Wine from the laboratory | free press

by time news

With us you can buy a bottle of the famous Dom Pérignon champagne for 50 euros instead of 200 euros! An offer that doesn’t sound bad. But is the content really real? At least it was the offer.

In 2016, the start-up “Ava Winery” in San Francisco attracted worldwide attention. His big promise was to produce a bottle of 1992 Dom Pérignon for a quarter of the price. Grapes should no longer be necessary for this, but only the molecules or components of a wine. This includes amino acids, sugars, ethanol, acids and volatile organic compounds. Because in the Ava Winery, wine was produced in the laboratory, without fermentation, within 15 minutes. “We create a digital copy and make our own product out of it,” said company founder Lee at the time. Nothing has been heard from him since 2018. However, the dream is not over and haunts the wine industry again and again.
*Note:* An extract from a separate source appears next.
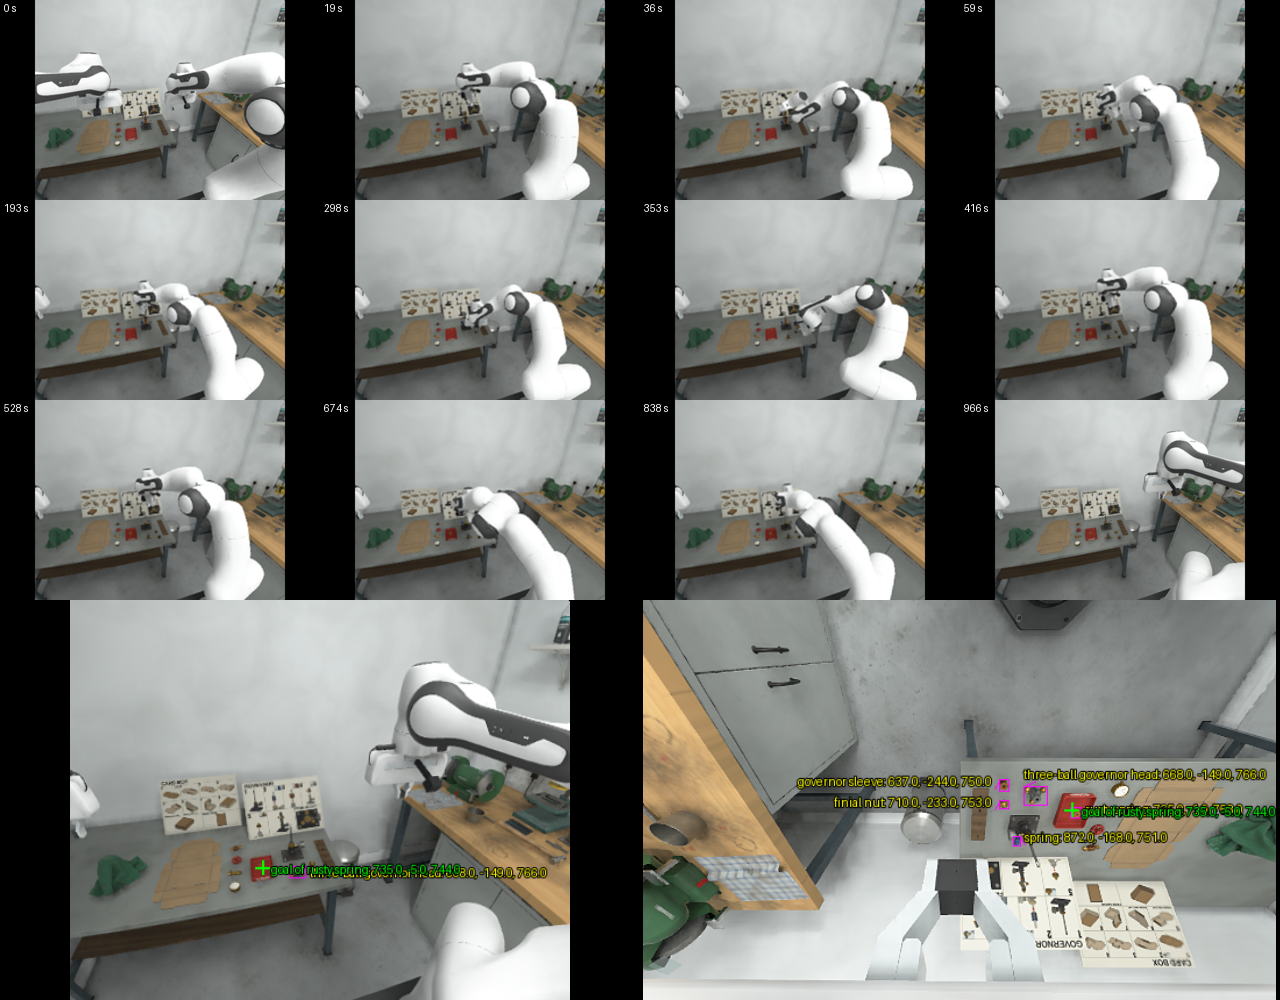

The commercial path for this type of wine has already been paved. Synthetic production processes are banned in Germany, but the sale of so-called artificial wines is permitted in the EU when the wine trade agreement came into force in 2006. There is analogue cheese and there is analogue ham. Why not also artificial wine?

According to Professor Helmut Guth, food chemist and aroma specialist at the University of Wuppertal, that would not be a problem. As early as 1997 he artificially produced a wine, namely a Gewürztraminer. Deliberately a white wine, since a red wine might be too complex and even more difficult to “clone”.

Every wine drinker knows that a wine has its own aroma profile. Using gas chromatography, in which the drink is heated and the ingredients are filtered out of the gas mixture, Guth discovered 600 odors and flavors in the white wine. Just 25 was enough for him, which he released in a water-ethanol mixture to recreate the taste of the original. Guth combined these elements with the wine lactone, a chemical compound that is crucial for the taste of the wine. Guth was the first in the world to prove it.

In practice, the analogue wine was able to hold its own with many laypeople and experts. At least in the parallel tasting of simple industrial wines and the artist, there was no winner. However, the laboratory analyzes could not deceive. The glycerin content and the much too high ratio of glycerin to alcohol as well as the lack of minerals could certainly be corrected with a little research. The artificial wine contained no phenols, polyphenols and shikimic acid, which should not be a major hurdle for today’s science.

Allegedly, however, the attractive properties in combination with food or in the aging behavior were missing. And to imitate this should be quite a big hurdle. Luckily, the biggest hurdle is the price. Because it is still much more lucrative to produce a bad cheap wine than an artificial wine – at least for now.

Silvio Nitzsche is Sommelier and runs the WeinKulturBar in Dresden.